На станции одну повозку загрузили тяжелыми длинными деревянными ящиками, другую – продуктами. Пара сытых коней легко тронулась с места, но на небольших пригорках вкладывала всю силу. Воз с ящиками был тяжелым. Ездового с продуктами Гамальдинов отпустил, он поехал впереди и быстро скрылся из виду. Ездовой с Гамальдиновым ехали, а я шел пешком позади, в 10-15 метрах от брички. Лошади ступали тяжело, двигались со скоростью не более 4 километров в час. К болоту с деревянным настилом подъехали ночью, в 23 часа. Ездовой объявил, что лошадям надо отдохнуть.

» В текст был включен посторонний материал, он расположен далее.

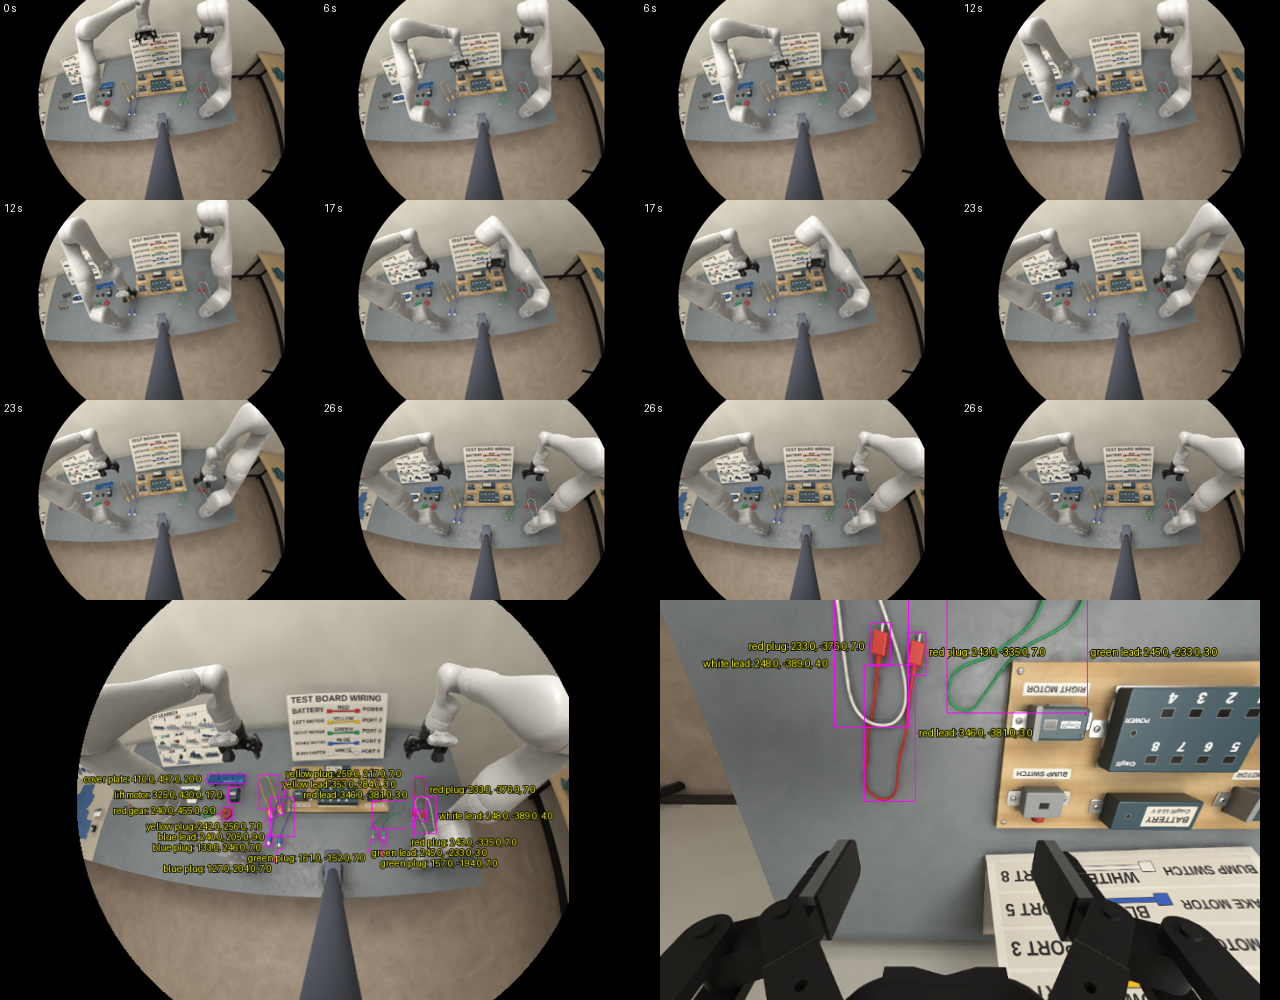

Я попросил у Гамальдинова разрешения пойти вперед и дожидаться их где-то в 1,5-2 километрах, то есть на середине дороги из деревянного настила.
Гамальдинов сначала колебался, но после моих обоснованных доводов согласился. Я почти бесшумно прошел около 2 километров и сел на пень на обочине. Через несколько минут по настилу затарахтела бричка с грохотом, доносившимся на несколько километров. От усталости мои глаза, не подчиняясь сознанию, закрылись сами. До слуха донесся сдавленный разговор, похожий на команду. Я напряг свой слух. Были слышны осторожные шаги, шорох ветвей и редкий треск хвороста. Кто-то шел по дороге. Я спрятался за стволом толстой ели. Автомат снял с предохранителя, держа гранату в правой руке. Три человека, не доходя 10-12 метров до меня, замаскировались почти на самой обочине. «Немцы», – пронеслось у меня в сознании.
Бричка продолжала тарахтеть по настилу дороги, она была уже недалеко, как послышалась тихая немецкая речь. Вдали показались силуэты лошадей, вот они приблизились на 50-60 метров. Надо действовать. Я бросил две гранаты в предполагаемое место, где залегли немцы, и спрятался за ствол ели. Два человека вскочили, побежали в лес, на ходу стреляя по дереву, за которым стоял я. По убегающим я стрелял длинными очередями, но не попал, немцы скрылись. Обойдя более полукилометра, я подошел с другой стороны к месту, где маскировались немцы. Один немец лежал мертвый. На всякий случай я потрогал грудную клетку, работы сердца слышно не было. Взял его руку, она была холодной, пульс отсутствовал.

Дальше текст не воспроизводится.